What’s been missing, said Steve Kaplan, one of the world’s foremost private equity scholars, is a comprehensive academic book on the topic.

Kaplan, the Neubauer Family Distinguished Service Professor of Entrepreneurship and Finance at Chicago Booth and Kessenich E.P. Faculty Director of the Polsky Center, has co-authored a new book with Paul A. Gompers, Eugene Holman Professor of Business Administration at Harvard Business School, that aims to fill that gap.

“Advanced Introduction to Private Equity,” published in late summer by Edward Elgar Publishing, delves into the history, academic research, and practice of private equity, including offering a set of actionable frameworks for driving value creation in private equity investments. It is a must-read for anyone working in or with private equity, from MBA students to policy makers.

To learn more about the book, Chris McGowan, adjunct professor of entrepreneurship at Chicago Booth, an investor in residence at the Polsky Center, and general partner of CJM Ventures, posed several questions to Kaplan.

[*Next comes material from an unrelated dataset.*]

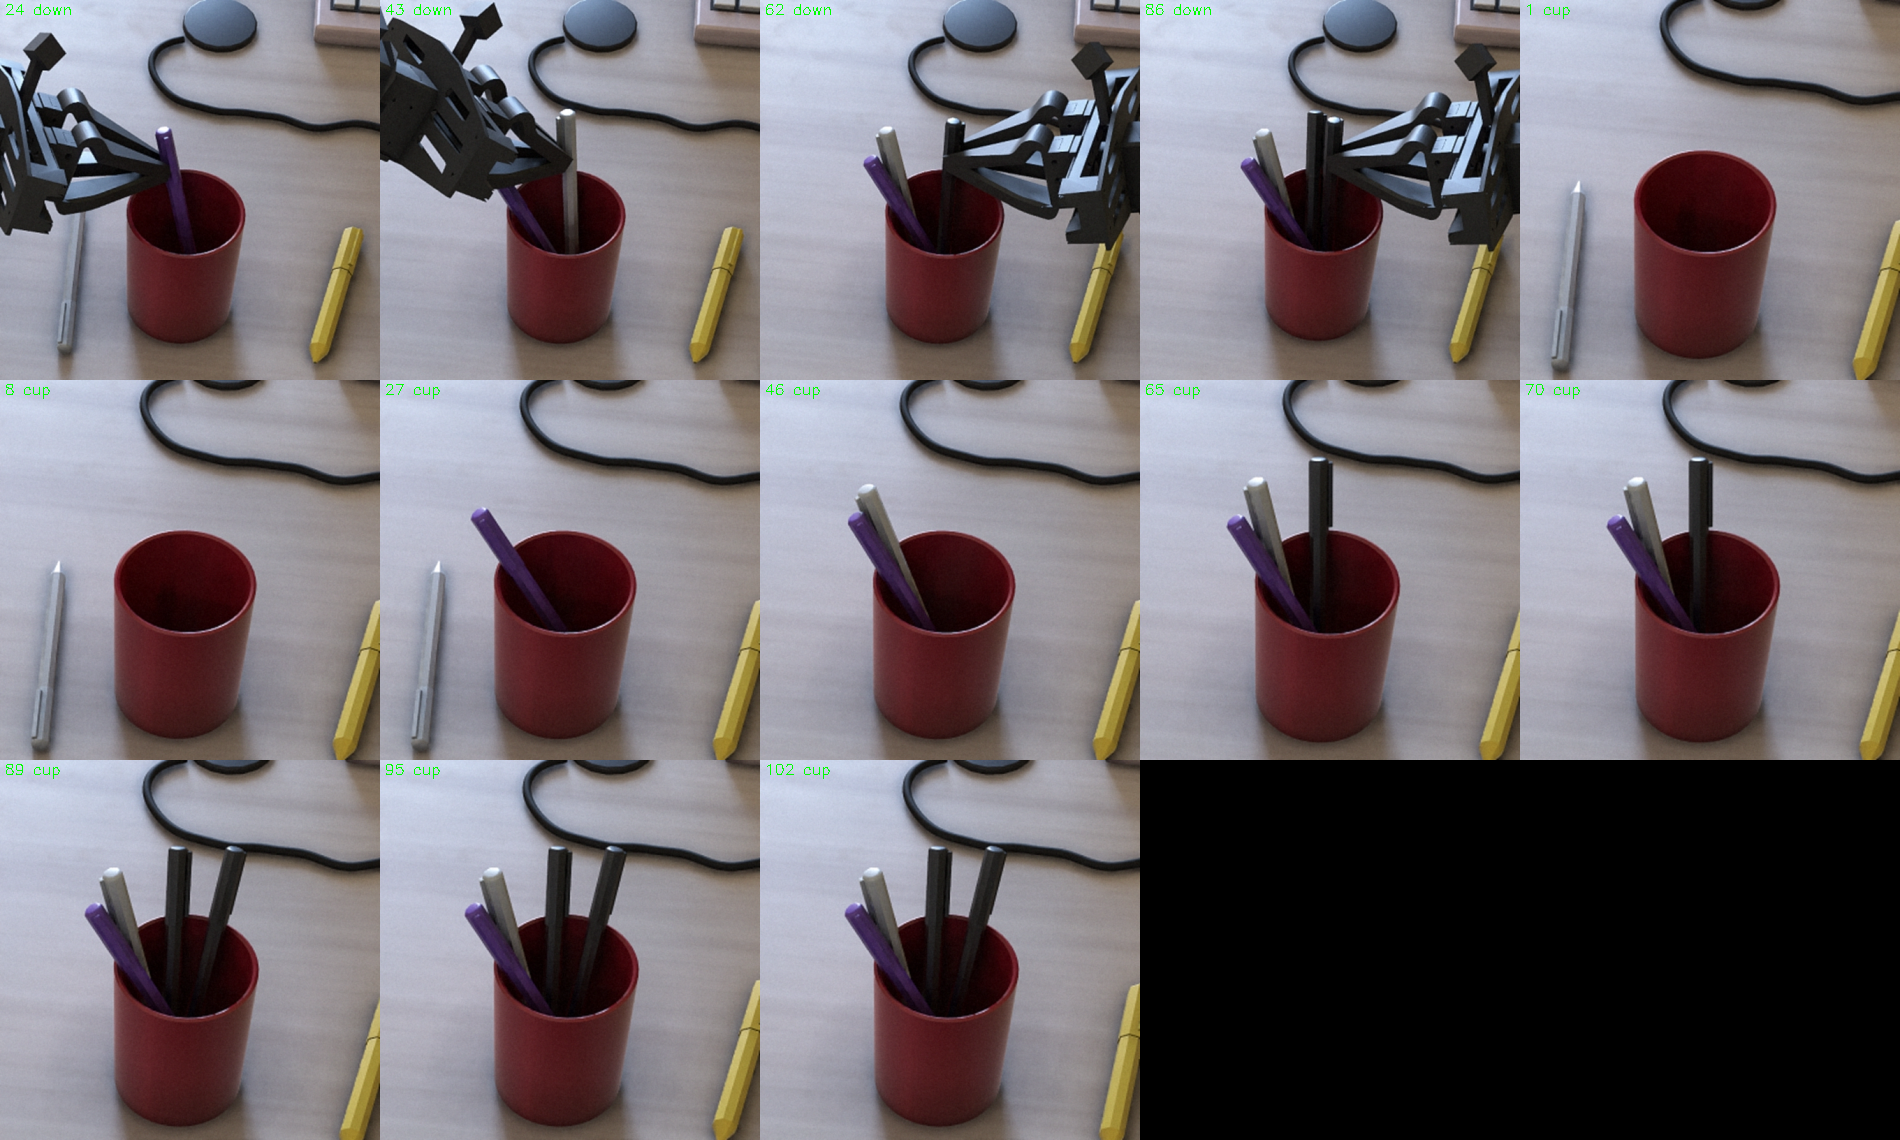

What inspired you and your co-author, Prof. Paul Gompers, to write this book?

Over the years, Paul and I both accumulated a lot of the relevant material in teaching our courses. We did not believe that there was one book that explained what private equity did and why private equity did it in a way that was accessible.

Prof. Gompers credits you with getting him into the field of business economics. Can you tell us more about your long-term collaboration with him?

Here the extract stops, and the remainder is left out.